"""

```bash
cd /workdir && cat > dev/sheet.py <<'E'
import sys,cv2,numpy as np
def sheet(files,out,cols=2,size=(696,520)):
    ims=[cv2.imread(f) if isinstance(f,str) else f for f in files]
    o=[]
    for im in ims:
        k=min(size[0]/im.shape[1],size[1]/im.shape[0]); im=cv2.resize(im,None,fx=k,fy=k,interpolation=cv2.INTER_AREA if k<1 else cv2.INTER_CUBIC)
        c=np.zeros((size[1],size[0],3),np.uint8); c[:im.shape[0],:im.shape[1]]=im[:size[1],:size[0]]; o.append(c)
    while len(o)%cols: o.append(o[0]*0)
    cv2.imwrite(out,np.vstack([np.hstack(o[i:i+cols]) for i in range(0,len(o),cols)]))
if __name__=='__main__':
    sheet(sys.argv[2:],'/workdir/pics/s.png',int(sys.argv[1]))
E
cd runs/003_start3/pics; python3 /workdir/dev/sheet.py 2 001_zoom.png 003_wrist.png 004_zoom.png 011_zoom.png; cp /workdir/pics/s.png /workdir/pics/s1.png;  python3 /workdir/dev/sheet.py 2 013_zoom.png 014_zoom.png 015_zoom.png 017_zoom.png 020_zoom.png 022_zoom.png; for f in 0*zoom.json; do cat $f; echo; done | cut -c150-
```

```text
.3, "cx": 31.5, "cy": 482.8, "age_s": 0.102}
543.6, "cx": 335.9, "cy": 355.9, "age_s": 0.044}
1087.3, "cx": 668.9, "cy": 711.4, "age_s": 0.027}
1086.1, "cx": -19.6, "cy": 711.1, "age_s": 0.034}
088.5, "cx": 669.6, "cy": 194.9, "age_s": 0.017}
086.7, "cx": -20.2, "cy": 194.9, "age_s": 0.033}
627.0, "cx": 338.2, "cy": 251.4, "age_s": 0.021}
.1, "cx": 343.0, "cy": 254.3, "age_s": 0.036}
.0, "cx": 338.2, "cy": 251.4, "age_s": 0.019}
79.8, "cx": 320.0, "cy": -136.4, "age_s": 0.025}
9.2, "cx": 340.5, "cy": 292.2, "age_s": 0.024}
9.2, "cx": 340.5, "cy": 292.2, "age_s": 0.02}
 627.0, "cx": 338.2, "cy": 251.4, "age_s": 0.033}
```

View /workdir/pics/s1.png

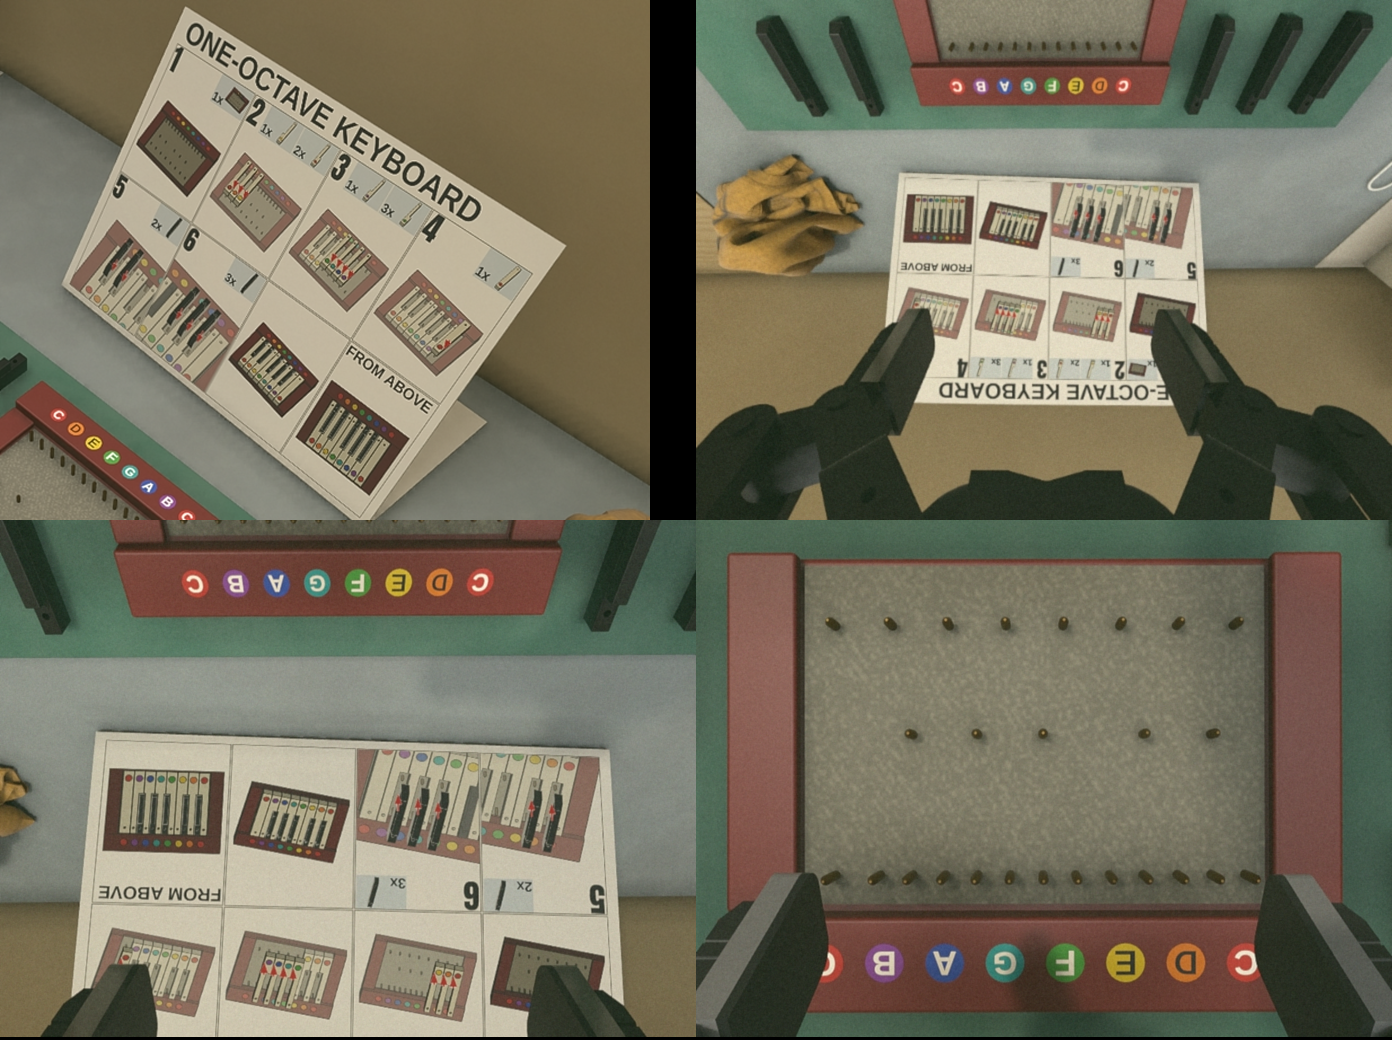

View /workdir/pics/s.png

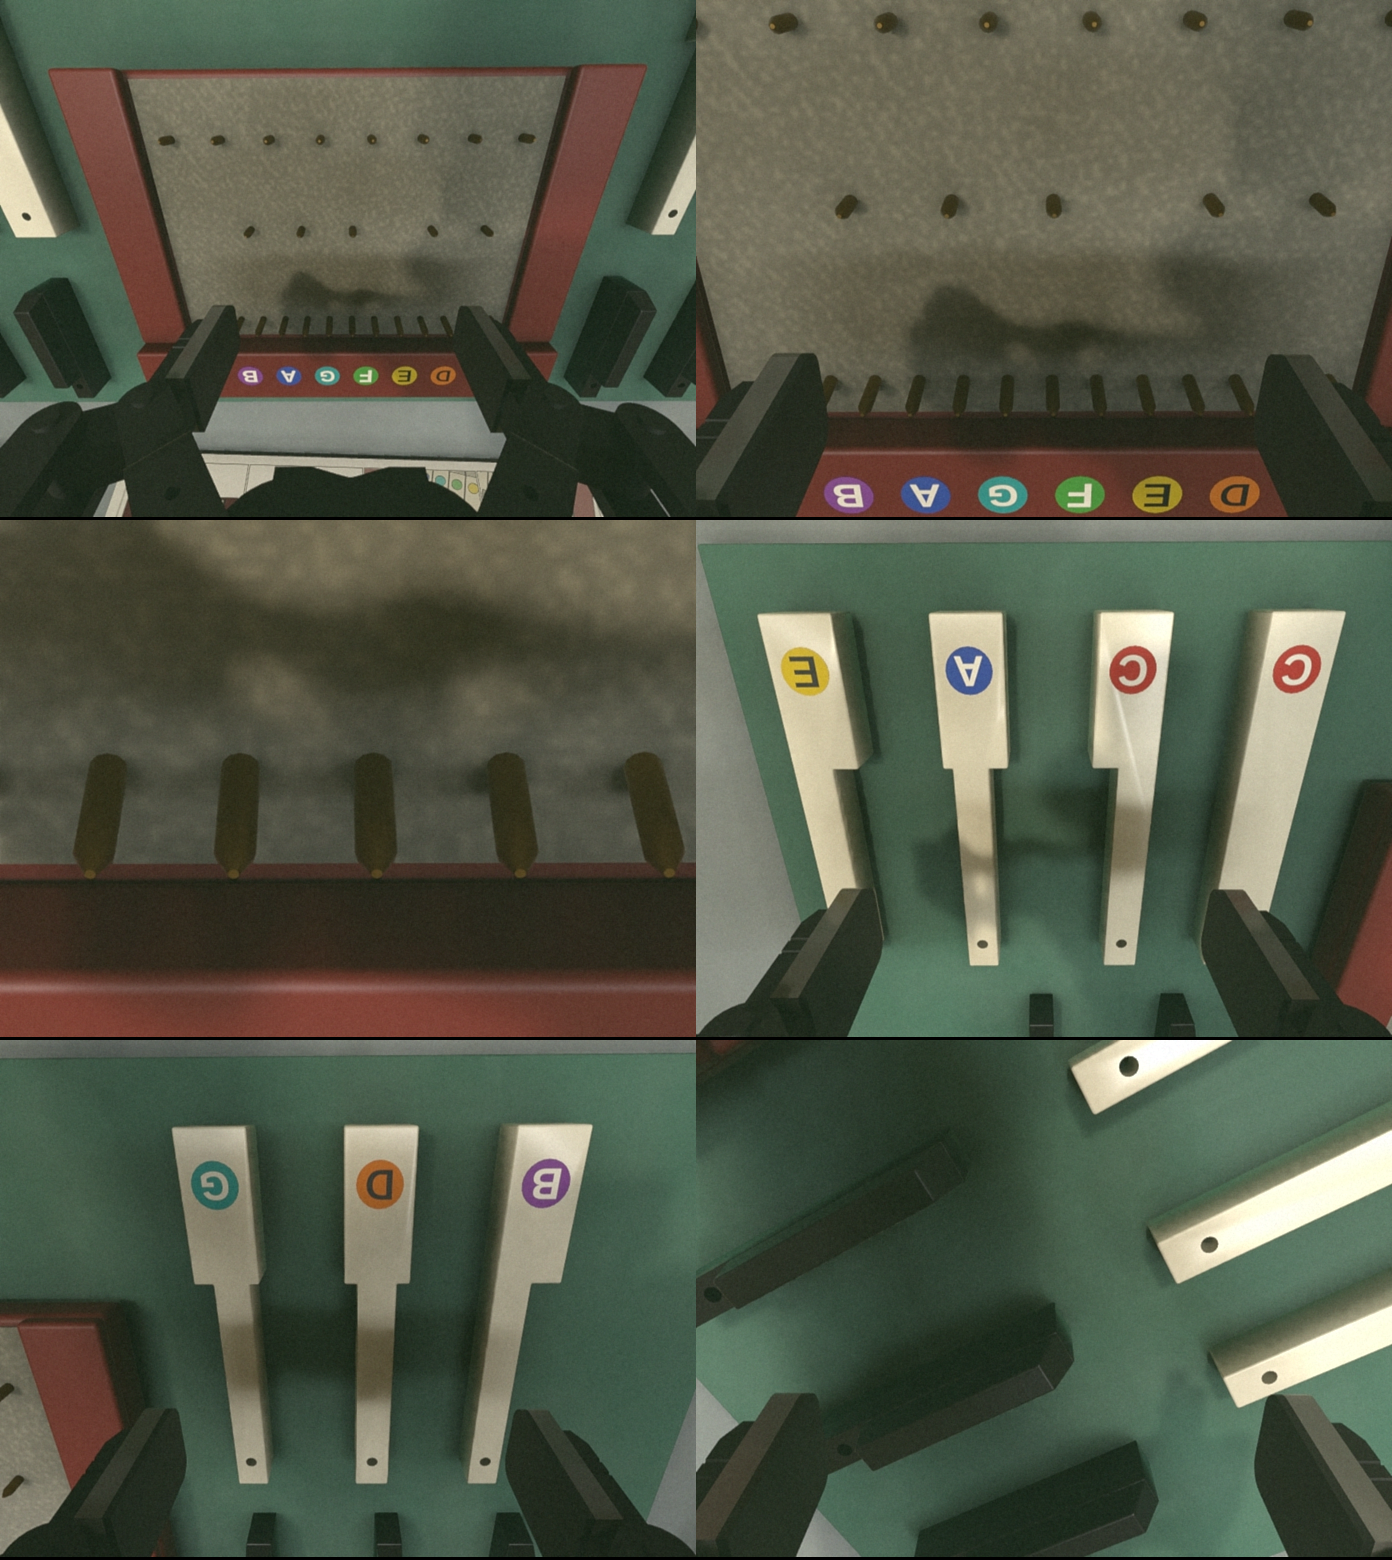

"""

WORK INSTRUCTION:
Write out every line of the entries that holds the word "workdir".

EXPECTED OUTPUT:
cd /workdir && cat > dev/sheet.py <<'E'
    sheet(sys.argv[2:],'/workdir/pics/s.png',int(sys.argv[1]))
cd runs/003_start3/pics; python3 /workdir/dev/sheet.py 2 001_zoom.png 003_wrist.png 004_zoom.png 011_zoom.png; cp /workdir/pics/s.png /workdir/pics/s1.png;  python3 /workdir/dev/sheet.py 2 013_zoom.png 014_zoom.png 015_zoom.png 017_zoom.png 020_zoom.png 022_zoom.png; for f in 0*zoom.json; do cat $f; echo; done | cut -c150-
View /workdir/pics/s1.png
View /workdir/pics/s.png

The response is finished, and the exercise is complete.